DeeDee isn’t even looking at me as she tries to flag one of our coworkers behind the bar down. My head starts swimming with the fear that she realized what I was about to do on the dance floor. I grip the edge of the bar.

“Actually, I better head out.”

“So early?”

She still isn’t looking at me. Half past one really isn’t ‘so early,’ but I guess I am talking to a bartender.

“Yeah, I’ve got a lot of business stuff to take care of tomorrow,” I call out above the noise.

“Oh. Okay.” She finally turns around, bobbing her head a few times as she opens and closes her mouth like she’s working out what to say. “You know you don’t—I mean, um, I didn’t—When we...”

She trails off, staring down at the floor as she plays with that old-fashioned ring she’s always wearing. The racket of the bar fills the silence between us.

She jerks her head up after a moment and flashes a smile that appears way too fast to be real. “Tabarnak. English is hard. I don’t know what I’m trying to say. Have a good night, okay? I’ll see you later.”

“You’re okay to get home tonight?”

I know how much that matters to her. She’s never told me why it matters, but ever since the time I found her having what looked like a mental breakdown in the storage closet after her ride fell through one night last year, I never leave a shift without letting her know I’m around if she needs it. One stupid move on my part isn’t going to change that.

“You’re sweet, mon ami. X has got me for tonight.”

I nod and start heading through the crowd without saying anything else, fighting my way into the back to get my jacket. I should have said a better goodbye, but I couldn’t find the words.

He’s got her.

It’s pathetic. I should get a grip, but it’s all I can think.

He’s got her, and you don’t.

 

 

Four

 

 

DeeDee

 

 

DOUBLE: twice the amount of liquor regularly included in a single drink

 

 

Câlice de criss.

I almost kissed Zach.

I was so close to moving my hands behind his head and pulling his mouth down to mine.

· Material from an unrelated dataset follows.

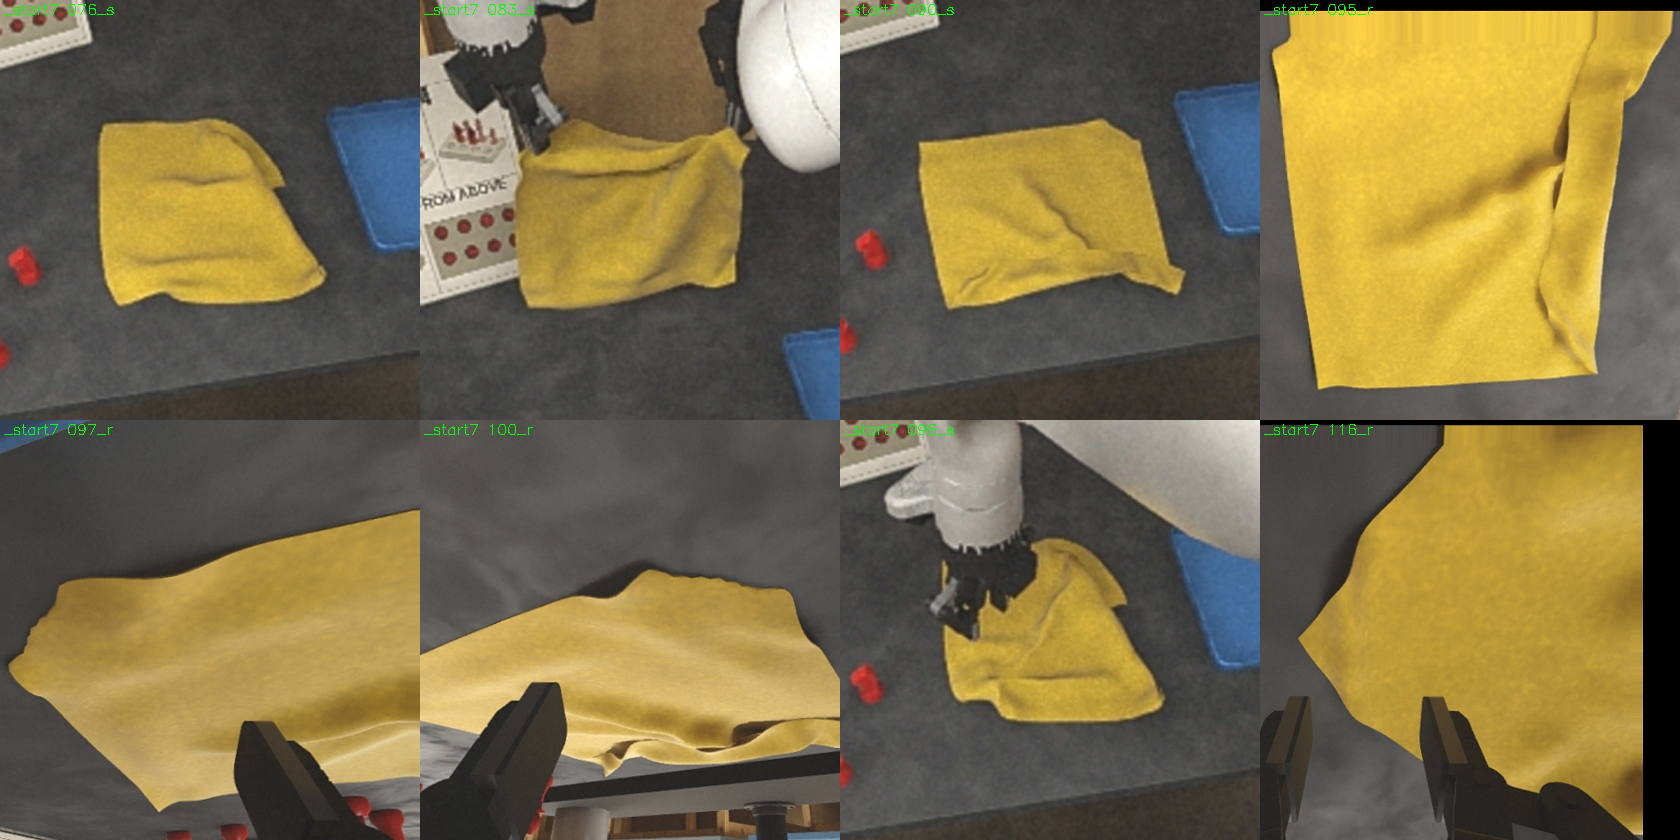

I wanted to rub little circles into the back of his neck with my thumbs. I wanted to sigh against his lips. I wanted to lean into him and bend my knee the way girls do when they kiss boys in cheesy movies.

I didn’t just want to make out with him on a dance floor; I wanted it to be romantic.

“Tequila. A double. And a beer.”

Renee raises her eyebrows at me from behind the bar. “Ready to party?”

“Always.”

That is what I need: to party. I need to dance. I need to clink glasses with friends. I need to pull my boyfriend onto the dance floor and throw myself into his arms like a girl in a movie. I do not need to do that with Zach.

Only my boyfriend isn’t here.

The last time he texted was to say his shift at the club got switched and he’d be late. That was hours ago. He didn’t answer my text when I told him I finished early. He hasn’t answered any of them since.

I feel like the crazy stalker girlfriend, but I send him another one while I wait for my drink to arrive.

I cheers Renee when she finally brings my drinks and down the shot. Then I sip my beer and wander through the crowd. I know a few people in the room—I know a few people everywhere in Montreal; it’s what happens when you’re a bartender—but I’m so bad with names I just smile when they call out mine. I finish my beer way too fast and end up dancing with a big group of people who keep trying to steal my flower crown.